The maxima in error are estimated and shown as a function of time (brown line), which can be fit to the equation shown in the graph. The total energy of the oscillator is the sum of kinetic and potential energies: $E = \frac{m v^{2}}{2} + \frac{k x^{2}}{2}$ , where $v$ and $x$ are the velocity-Verlet solution for velocity and position ( $m$ =1.00 and $k$ =1.00).

In order to make sure the total energy does not change by more than 1%, timestep should be no more than 0.2. In a simple harmonic oscillator, the sum of kinetic energy and potential energy should ideally be constant, so it is important to monitor the total energy of a physical system when modeling its behaviour numerically.

Atomic Forces

For a single Lennard-Jones interaction, the potential energy can be calculated by $ϕ (r) = 4 ϵ (\frac{σ^{12}}{r^{12}} - \frac{σ^{6}}{r^{6}})$ . When the potential energy is zero, the separation $r_{0}$ is equal to the value of $σ$ ( $r_{0}$ = $r$ = $σ$ ).

The force acting on an object is determined by the potential that it experiences:

F_{i} = - \frac{d U (r^{N})}{d r_{i}}

So the force at this seperation $r_{0}$ can be calculated as below:

F_{i} = - \frac{d ϕ (r_{i})}{d r_{i}}

F = - \frac{d 4 ϵ (\frac{σ^{12}}{r^{12}} - \frac{σ^{6}}{r^{6}})}{d r}

F = - 4 ϵ (\frac{- 12 σ^{12}}{r^{13}} + \frac{6 σ^{6}}{r^{7}})

Since $r_{0}$ = $r$ = $σ$ ,

F = - 4 ϵ (\frac{- 12 r_{0}^{12}}{r_{0}^{13}} + \frac{6 r_{0}^{6}}{r_{0}^{7}})

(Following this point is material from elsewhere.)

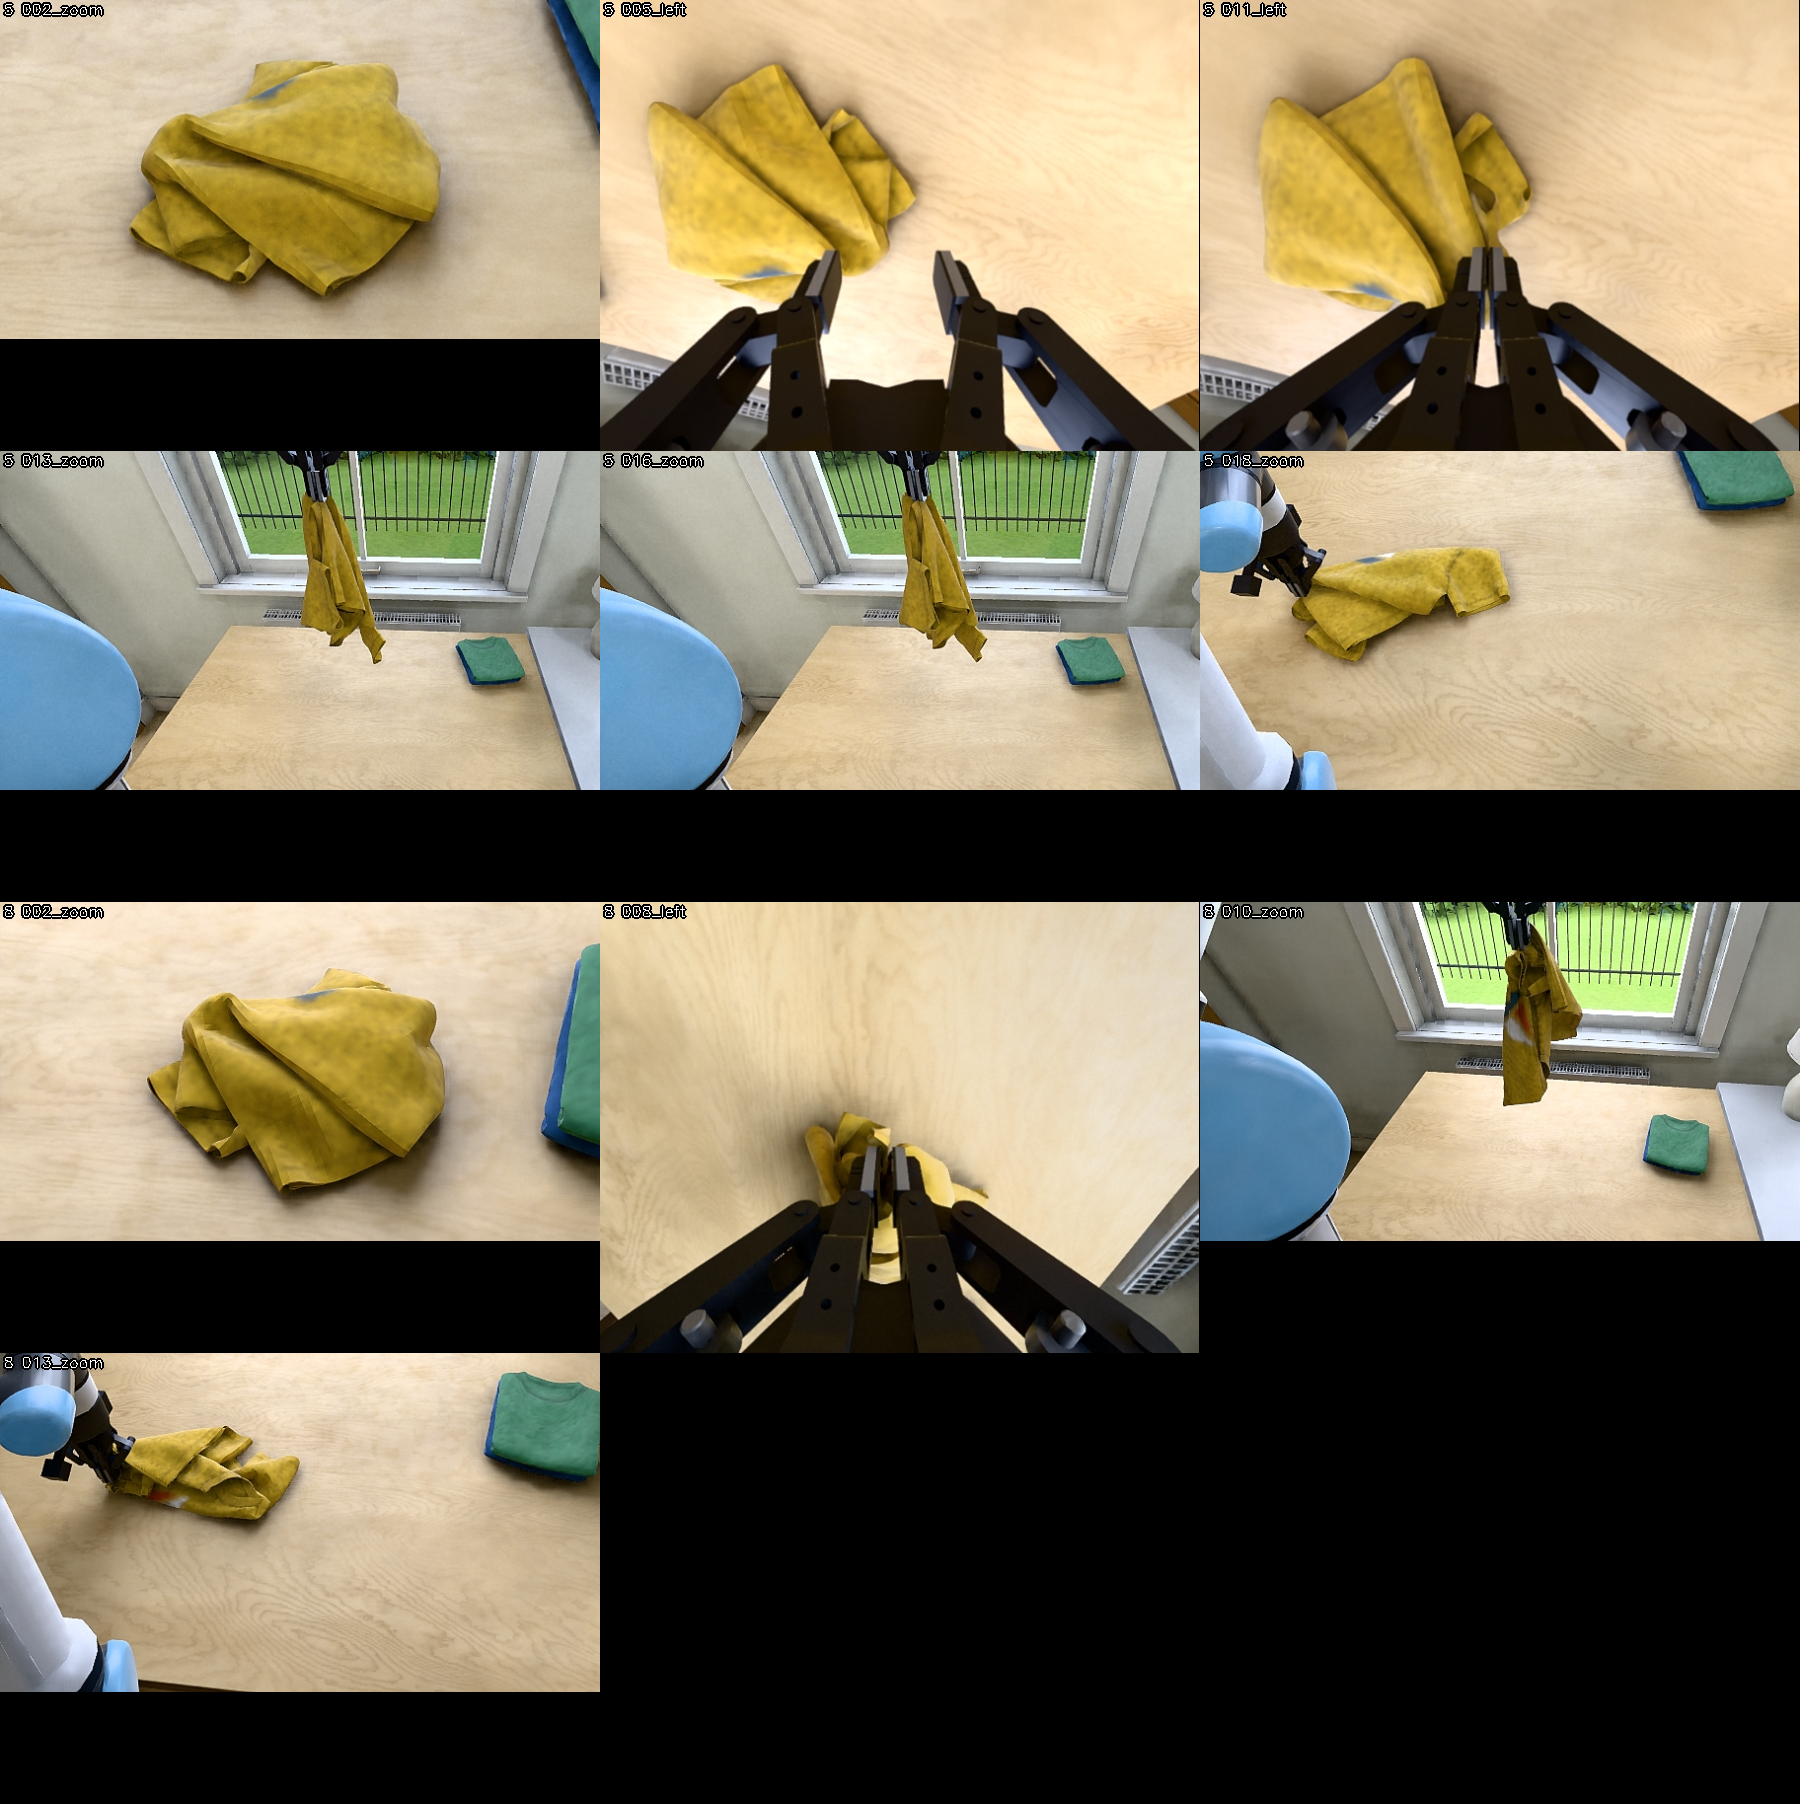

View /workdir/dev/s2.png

Therefore the force at $r_{0}$ can be simplified to :

F = \frac{24 ϵ}{r_{0}}

The equilibrium separation can be found when the force is equal to zero:

F = - 4 ϵ (\frac{- 12 σ^{12}}{r^{13}} + \frac{6 σ^{6}}{r^{7}}) = 0

r_{e q} = \sqrt[6]{2} σ

Since $ϕ (r_{e q}) = 4 ϵ (\frac{σ^{12}}{r_{e q}^{12}} - \frac{σ^{6}}{r_{e q}^{6}})$ , the well depth $ϵ$ can be calculated as following:

ϕ (r_{e q}) = 4 ϵ (\frac{σ^{12}}{4 σ^{12}} - \frac{σ^{6}}{2 σ^{6}})

ϵ = - ϕ (r_{e q})

Since $ϕ (r) = 4 ϵ (\frac{σ^{12}}{r^{12}} - \frac{σ^{6}}{r^{6}})$ , $\int ϕ (r) d r$ can be simplyfied as below:

\int ϕ (r) d r = - 4 ϵ (\frac{σ^{12}}{11 r^{11}} - \frac{σ^{6}}{5 r^{5}})

when $σ = ϵ = 1.0$ ,

$\int_{2 σ}^{\infty} ϕ (r) d r = 4 ϵ (\frac{σ^{12}}{11 \times 2^{11} \times σ^{12}} - \frac{σ^{6}}{5 \times 2^{5} \times σ^{6}}) = - 2.48 \times 1 0^{- 2}$

$\int_{2.5 σ}^{\infty} ϕ (r) d r = 4 ϵ (\frac{σ^{12}}{11 \times 2 . 5^{11} \times σ^{12}} - \frac{σ^{6}}{5 \times 2 . 5^{5} \times σ^{6}}) = - 8.18 \times 1 0^{- 3}$

$\int_{2.5 σ}^{\infty} ϕ (r) d r = 4 ϵ (\frac{σ^{12}}{11 \times 3^{11} \times σ^{12}} - \frac{σ^{6}}{5 \times 3^{5} \times σ^{6}}) = - 3.29 \times 1 0^{- 3}$

Periodic Boundary Conditions

Mass of one water molecule can be calculated as:

m = \frac{M W}{N_{A}} = 2.99 \times 1 0^{- 23} g

Since $ρ = \frac{m}{V}$ and the density of water is $1 g / c m^{- 3}$ under standard consitions, the volume of 10000 water molecule can be estimated as below:

V = \frac{m}{ρ} = \frac{10000 \times 2.99 \times 1 0^{- 23}}{1} = 2.99 \times 1 0^{- 19} c m^{3}

In a single timestep, an atom at position $(0.5, 0.5, 0.5)$ moves along the vector $(0.7, 0.6, 0.2)$ , the final position is $(1.2, 1.1, 0.7)$ . After applying periodic boundary conditions, the final position is $(0.2, 0.1, 0.7)$ .

Reduced Units

Since $r^{*} = \frac{r}{σ} = 3.2$ , in real unit $r$ can be calculated as:

r = r^{*} σ = 0.34 \times 3.2 = 1.09 n m

Since $ϵ / k_{B} = 120 K$ , the well depth in ${k J m o l}^{- 1}$ can be calculated as:

ϵ = 1.38 \times 1 0^{- 23} \times 120 \times 1 0^{- 3} \times 6.02 \times 1 0^{23} = 0.997 {k J m o l}^{- 1}

Since $T^{*} = \frac{k_{B} T}{ϵ}$ , the reduced temperature $T^{*} = 1.5$ in real units can be calculated as:

T = \frac{T^{*} ϵ}{k_{B}} = 1.5 \times 120 = 180 K

Output of First Simulations

Creating the simulation box

Generating random starting coordinates for atoms causes problems in simulations because if two atoms happen to be generated close together, the force between two will be large and the resulting potential energy will be high as well, which makes the system unstable. Therefore the final results of simulation will be inaccurate.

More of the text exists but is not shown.